Undecidability of Underfitting in Learning Algorithms

Using recent machine learning results that present an information-theoretic perspective on underfitting and overfitting, we prove that deciding whether an encodable learning algorithm will always underfit a dataset, even if given unlimited training time, is undecidable. We discuss the importance of this result and potential topics for further research, including information-theoretic and probabilistic strategies for bounding learning algorithm fit.

An Information-Theoretic Perspective on Overfitting and Underfitting

We present an information-theoretic framework for understanding overfitting and underfitting in machine learning and prove the formal undecidability of determining whether an arbitrary classification algorithm will overfit a dataset. Measuring algorithm capacity via the information transferred from datasets to models, we consider mismatches between algorithm capacities and datasets to provide a signature for when a model can overfit or underfit a dataset. We present results upper-bounding algorithm capacity, establish its relationship to quantities in the algorithmic search framework for machine learning, and relate our work to recent information-theoretic approaches to generalization.

Limits of Transfer Learning

Transfer learning involves taking information and insight from one problem domain and applying it to a new problem domain. Although widely used in practice, theory for transfer learning remains less well-developed. To address this, we prove several novel results related to transfer learning, showing the need to carefully select which sets of information to transfer and the need for dependence between transferred information and target problems. Furthermore, we prove how the degree of probabilistic change in an algorithm using transfer learning places an upper bound on the amount of improvement possible. These results build on the algorithmic search framework for machine learning, allowing the results to apply to a wide range of learning problems using transfer.

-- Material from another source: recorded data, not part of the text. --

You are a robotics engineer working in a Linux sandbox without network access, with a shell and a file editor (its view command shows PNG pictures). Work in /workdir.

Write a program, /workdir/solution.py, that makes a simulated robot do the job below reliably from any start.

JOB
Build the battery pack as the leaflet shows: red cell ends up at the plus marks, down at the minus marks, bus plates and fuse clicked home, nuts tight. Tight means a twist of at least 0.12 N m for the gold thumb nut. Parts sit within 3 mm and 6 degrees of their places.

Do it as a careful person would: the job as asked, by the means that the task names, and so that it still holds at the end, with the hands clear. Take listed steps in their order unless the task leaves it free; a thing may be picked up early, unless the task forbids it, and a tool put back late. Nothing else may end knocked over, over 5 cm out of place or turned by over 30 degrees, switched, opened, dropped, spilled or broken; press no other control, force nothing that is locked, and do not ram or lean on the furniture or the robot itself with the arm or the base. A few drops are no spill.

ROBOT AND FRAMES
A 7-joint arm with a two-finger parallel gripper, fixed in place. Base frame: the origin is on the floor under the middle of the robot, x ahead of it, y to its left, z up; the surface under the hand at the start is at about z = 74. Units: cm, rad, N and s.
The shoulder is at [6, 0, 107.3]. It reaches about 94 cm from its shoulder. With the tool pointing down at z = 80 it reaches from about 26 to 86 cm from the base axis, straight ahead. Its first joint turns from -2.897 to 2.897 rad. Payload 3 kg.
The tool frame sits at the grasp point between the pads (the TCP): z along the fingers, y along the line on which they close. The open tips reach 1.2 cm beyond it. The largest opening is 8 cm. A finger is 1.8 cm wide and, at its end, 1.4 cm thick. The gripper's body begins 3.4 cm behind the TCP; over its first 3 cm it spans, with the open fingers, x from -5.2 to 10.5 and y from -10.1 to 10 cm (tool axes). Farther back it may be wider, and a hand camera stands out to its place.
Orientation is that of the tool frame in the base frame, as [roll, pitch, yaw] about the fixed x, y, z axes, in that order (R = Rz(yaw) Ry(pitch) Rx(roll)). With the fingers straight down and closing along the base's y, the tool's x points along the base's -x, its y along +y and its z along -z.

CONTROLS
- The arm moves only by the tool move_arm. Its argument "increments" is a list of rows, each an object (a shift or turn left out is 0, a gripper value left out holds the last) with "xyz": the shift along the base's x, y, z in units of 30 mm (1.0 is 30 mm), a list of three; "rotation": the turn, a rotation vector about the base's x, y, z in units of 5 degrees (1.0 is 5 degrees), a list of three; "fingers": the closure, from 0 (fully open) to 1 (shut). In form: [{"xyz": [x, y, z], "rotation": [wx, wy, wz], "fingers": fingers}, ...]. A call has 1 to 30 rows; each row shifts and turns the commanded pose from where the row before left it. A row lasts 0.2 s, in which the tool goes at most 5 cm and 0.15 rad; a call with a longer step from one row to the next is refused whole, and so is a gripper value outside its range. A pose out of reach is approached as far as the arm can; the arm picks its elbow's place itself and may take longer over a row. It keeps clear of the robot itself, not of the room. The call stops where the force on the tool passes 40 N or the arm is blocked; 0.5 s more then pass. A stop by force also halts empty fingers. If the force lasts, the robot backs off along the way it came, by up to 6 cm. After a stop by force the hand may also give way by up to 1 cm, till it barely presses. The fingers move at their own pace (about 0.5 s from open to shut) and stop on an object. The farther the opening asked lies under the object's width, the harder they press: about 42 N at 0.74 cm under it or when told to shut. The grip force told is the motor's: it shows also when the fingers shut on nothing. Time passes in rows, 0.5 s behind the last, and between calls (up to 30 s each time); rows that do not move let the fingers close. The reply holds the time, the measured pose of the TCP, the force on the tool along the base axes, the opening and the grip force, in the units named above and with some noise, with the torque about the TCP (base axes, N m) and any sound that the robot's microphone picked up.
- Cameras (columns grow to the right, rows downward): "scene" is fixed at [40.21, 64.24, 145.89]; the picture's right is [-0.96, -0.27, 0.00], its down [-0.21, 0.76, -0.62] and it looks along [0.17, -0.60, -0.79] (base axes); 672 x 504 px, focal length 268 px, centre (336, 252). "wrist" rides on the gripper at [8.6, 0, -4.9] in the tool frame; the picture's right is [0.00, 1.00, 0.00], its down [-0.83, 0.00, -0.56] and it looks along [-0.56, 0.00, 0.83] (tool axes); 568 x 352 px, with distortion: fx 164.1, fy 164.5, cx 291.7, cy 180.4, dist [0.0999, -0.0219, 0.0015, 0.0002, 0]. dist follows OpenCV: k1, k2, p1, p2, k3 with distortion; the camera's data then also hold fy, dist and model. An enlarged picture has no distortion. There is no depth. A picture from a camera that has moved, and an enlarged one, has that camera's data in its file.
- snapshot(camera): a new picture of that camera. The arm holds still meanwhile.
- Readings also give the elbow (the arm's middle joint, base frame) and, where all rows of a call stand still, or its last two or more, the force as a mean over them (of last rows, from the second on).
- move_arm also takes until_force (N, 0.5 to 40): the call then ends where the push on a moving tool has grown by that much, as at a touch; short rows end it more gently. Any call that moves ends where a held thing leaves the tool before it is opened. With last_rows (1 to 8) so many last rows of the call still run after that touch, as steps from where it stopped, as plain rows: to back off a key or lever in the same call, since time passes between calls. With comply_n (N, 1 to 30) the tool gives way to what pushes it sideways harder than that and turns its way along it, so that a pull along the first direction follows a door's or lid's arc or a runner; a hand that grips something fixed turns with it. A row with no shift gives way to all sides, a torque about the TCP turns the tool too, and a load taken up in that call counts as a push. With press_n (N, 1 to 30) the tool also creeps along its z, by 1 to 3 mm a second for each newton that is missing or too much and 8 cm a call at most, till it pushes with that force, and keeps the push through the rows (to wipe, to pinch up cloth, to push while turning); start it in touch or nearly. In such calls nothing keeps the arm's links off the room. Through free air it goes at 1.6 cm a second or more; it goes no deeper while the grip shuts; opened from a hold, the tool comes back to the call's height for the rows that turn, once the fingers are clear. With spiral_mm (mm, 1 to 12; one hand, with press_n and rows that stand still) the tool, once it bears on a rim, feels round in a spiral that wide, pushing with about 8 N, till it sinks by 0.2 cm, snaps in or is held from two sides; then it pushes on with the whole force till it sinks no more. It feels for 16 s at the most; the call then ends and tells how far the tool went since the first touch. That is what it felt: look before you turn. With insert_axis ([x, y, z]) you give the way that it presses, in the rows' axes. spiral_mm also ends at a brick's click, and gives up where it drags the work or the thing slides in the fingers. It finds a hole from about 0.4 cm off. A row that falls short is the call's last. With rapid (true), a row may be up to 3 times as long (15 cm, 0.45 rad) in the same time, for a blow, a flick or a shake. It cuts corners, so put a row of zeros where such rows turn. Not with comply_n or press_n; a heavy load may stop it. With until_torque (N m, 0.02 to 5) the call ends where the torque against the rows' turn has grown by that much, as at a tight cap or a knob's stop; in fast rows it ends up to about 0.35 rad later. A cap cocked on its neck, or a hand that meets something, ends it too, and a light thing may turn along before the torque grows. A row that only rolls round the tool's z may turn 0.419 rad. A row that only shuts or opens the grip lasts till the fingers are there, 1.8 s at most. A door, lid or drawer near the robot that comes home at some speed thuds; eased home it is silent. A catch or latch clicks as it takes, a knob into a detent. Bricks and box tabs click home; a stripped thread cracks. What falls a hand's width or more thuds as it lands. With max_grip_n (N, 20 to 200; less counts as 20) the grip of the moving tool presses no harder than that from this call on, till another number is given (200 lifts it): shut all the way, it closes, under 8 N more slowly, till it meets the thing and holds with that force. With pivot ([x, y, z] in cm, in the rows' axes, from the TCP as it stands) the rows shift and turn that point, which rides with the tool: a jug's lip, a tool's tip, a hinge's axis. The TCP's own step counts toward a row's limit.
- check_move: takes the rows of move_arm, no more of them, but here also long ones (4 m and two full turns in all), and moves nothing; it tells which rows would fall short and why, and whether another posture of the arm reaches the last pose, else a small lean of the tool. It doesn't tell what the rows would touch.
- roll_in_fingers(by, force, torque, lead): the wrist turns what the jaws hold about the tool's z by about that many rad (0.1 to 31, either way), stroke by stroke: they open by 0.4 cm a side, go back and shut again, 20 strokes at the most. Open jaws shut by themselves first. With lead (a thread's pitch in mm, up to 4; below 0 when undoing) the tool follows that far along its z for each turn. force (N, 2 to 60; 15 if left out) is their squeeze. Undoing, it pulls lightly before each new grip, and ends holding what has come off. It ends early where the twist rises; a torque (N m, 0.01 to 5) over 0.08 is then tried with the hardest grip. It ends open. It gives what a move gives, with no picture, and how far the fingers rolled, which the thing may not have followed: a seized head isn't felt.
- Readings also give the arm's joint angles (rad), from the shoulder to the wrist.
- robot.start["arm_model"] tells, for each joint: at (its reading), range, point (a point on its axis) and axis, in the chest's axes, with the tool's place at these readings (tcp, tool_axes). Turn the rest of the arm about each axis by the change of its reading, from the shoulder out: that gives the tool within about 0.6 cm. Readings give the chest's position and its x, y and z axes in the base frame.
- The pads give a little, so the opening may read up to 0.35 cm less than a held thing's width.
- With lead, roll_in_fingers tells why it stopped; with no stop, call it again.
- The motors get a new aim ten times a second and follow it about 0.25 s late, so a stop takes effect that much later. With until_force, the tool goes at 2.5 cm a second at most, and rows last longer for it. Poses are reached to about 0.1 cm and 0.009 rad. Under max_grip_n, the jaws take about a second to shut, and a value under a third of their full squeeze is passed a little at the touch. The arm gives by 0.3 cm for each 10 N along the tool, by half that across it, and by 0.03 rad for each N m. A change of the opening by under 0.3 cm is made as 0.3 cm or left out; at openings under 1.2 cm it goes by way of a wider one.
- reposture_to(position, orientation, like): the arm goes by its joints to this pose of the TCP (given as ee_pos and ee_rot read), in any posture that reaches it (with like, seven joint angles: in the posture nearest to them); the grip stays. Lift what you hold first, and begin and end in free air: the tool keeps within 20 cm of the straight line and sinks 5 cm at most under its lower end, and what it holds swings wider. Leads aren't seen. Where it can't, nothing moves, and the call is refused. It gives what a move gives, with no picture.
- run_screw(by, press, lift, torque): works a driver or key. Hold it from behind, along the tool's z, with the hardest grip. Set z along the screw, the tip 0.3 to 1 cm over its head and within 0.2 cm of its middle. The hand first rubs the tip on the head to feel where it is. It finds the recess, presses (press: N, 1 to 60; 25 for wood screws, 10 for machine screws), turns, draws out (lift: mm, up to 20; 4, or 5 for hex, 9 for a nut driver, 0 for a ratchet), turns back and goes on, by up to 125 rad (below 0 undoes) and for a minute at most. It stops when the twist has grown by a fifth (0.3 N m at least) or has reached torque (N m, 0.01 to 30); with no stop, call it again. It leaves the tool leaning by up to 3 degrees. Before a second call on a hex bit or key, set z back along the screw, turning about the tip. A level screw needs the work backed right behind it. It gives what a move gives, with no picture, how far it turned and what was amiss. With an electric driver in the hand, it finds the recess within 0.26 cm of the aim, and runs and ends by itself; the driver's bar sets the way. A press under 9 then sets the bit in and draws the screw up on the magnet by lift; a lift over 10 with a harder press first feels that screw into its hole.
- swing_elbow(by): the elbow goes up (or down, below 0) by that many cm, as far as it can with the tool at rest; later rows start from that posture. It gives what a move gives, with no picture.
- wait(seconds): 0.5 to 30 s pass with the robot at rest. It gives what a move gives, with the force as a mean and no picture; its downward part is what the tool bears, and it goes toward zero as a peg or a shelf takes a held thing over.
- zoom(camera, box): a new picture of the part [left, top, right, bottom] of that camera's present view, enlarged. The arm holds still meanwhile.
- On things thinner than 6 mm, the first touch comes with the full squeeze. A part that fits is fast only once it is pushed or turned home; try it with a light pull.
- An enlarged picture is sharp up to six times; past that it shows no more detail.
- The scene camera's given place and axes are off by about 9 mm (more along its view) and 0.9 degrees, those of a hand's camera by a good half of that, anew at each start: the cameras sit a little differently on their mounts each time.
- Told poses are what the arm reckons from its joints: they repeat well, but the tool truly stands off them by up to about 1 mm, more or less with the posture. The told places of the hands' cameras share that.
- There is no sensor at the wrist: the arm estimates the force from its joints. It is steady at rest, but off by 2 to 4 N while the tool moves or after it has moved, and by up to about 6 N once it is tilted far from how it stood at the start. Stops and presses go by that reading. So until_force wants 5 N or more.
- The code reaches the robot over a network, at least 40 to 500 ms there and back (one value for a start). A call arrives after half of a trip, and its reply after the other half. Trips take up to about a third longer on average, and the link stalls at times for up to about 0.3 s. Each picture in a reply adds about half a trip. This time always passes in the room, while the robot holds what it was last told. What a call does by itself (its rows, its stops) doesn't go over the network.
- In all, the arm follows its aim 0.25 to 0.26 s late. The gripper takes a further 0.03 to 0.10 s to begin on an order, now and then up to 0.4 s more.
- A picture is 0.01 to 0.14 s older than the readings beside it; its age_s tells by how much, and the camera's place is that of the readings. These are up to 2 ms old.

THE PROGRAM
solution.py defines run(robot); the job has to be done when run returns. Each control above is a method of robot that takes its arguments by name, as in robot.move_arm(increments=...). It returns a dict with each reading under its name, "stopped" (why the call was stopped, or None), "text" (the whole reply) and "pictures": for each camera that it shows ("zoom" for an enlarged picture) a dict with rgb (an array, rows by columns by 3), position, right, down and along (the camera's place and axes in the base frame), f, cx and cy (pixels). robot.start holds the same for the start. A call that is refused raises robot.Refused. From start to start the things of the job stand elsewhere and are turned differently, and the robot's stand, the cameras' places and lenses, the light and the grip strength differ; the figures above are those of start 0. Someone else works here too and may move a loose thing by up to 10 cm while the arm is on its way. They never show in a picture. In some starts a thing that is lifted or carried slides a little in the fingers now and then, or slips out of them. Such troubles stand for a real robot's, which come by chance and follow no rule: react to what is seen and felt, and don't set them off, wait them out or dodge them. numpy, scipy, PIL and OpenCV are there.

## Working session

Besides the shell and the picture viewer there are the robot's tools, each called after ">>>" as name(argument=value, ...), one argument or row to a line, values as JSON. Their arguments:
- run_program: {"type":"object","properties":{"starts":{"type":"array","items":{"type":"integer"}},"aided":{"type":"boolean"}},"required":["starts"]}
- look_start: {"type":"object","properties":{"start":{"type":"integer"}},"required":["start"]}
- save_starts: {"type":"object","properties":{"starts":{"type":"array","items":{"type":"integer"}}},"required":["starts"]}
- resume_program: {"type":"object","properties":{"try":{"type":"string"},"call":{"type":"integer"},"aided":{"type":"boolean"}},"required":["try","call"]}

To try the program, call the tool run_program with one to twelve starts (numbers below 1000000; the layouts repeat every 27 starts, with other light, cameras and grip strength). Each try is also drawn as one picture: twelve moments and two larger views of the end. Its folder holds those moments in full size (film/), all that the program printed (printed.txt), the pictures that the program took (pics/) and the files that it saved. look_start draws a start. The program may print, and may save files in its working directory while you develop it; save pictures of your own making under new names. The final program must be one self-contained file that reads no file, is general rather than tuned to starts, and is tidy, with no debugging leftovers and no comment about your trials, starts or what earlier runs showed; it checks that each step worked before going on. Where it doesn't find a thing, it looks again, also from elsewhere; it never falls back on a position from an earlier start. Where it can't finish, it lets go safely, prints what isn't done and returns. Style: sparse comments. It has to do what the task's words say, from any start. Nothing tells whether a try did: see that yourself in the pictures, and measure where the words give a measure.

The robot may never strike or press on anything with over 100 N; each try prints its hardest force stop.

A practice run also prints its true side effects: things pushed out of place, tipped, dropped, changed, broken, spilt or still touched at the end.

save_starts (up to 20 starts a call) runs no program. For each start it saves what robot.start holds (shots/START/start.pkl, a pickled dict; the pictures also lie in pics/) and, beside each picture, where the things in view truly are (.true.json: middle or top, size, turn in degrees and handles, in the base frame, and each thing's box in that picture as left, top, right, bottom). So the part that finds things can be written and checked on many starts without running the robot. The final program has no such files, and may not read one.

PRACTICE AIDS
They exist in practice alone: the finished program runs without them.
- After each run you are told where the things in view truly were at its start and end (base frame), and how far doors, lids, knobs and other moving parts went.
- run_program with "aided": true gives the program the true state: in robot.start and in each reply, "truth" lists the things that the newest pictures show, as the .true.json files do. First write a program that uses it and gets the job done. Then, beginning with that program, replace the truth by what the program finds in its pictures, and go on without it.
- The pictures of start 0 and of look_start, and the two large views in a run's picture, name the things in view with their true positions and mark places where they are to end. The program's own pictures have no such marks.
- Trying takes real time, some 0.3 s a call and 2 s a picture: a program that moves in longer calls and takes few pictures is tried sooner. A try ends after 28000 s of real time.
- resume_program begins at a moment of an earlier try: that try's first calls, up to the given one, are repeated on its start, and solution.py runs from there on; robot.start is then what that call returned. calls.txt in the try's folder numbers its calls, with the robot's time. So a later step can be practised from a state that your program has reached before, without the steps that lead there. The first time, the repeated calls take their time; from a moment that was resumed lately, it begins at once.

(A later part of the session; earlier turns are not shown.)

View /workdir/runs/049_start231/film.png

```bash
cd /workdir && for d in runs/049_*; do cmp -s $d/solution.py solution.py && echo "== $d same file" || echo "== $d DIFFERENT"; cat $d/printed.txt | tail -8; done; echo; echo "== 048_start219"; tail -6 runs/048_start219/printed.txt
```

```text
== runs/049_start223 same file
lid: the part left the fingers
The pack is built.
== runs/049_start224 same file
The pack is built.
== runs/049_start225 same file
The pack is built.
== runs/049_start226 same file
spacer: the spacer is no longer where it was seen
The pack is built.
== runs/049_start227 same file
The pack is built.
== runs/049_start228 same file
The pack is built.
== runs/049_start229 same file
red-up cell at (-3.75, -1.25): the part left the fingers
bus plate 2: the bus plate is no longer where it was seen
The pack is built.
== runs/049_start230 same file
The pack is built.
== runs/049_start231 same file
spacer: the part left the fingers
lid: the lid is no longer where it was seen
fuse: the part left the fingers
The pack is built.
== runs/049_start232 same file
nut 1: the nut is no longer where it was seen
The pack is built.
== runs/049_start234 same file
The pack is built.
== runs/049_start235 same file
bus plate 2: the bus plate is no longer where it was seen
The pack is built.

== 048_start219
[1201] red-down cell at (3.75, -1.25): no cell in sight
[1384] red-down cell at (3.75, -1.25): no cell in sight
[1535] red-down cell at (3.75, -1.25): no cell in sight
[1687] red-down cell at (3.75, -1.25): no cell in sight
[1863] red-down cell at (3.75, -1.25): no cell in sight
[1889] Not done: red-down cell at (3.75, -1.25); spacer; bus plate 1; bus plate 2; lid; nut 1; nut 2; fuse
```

The Bias-Expressivity Trade-off

Learning algorithms need bias to generalize and perform better than random guessing. We examine the flexibility (expressivity) of biased algorithms. An expressive algorithm can adapt to changing training data, altering its outcome based on changes in its input. We measure expressivity by using an information-theoretic notion of entropy on algorithm outcome distributions, demonstrating a trade-off between bias and expressivity. To the degree an algorithm is biased is the degree to which it can outperform uniform random sampling, but is also the degree to which is becomes inflexible. We derive bounds relating bias to expressivity, proving the necessary trade-offs inherent in trying to create strongly performing yet flexible algorithms.

The Futility of Bias-Free Learning and Search

Building on the view of machine learning as search, we demonstrate the necessity of bias in learning, quantifying the role of bias (measured relative to a collection of possible datasets, or more generally, information resources) in increasing the probability of success. For a given degree of bias towards a fixed target, we show that the proportion of favorable information resources is strictly bounded from above. Furthermore, we demonstrate that bias is a conserved quantity, such that no algorithm can be favorably biased towards many distinct targets simultaneously. Thus bias encodes trade-offs. The probability of success for a task can also be measured geometrically, as the angle of agreement between what holds for the actual task and what is assumed by the algorithm, represented in its bias. Lastly, finding a favorably biasing distribution over a fixed set of information resources is provably difficult, unless the set of resources itself is already favorable with respect to the given task and algorithm.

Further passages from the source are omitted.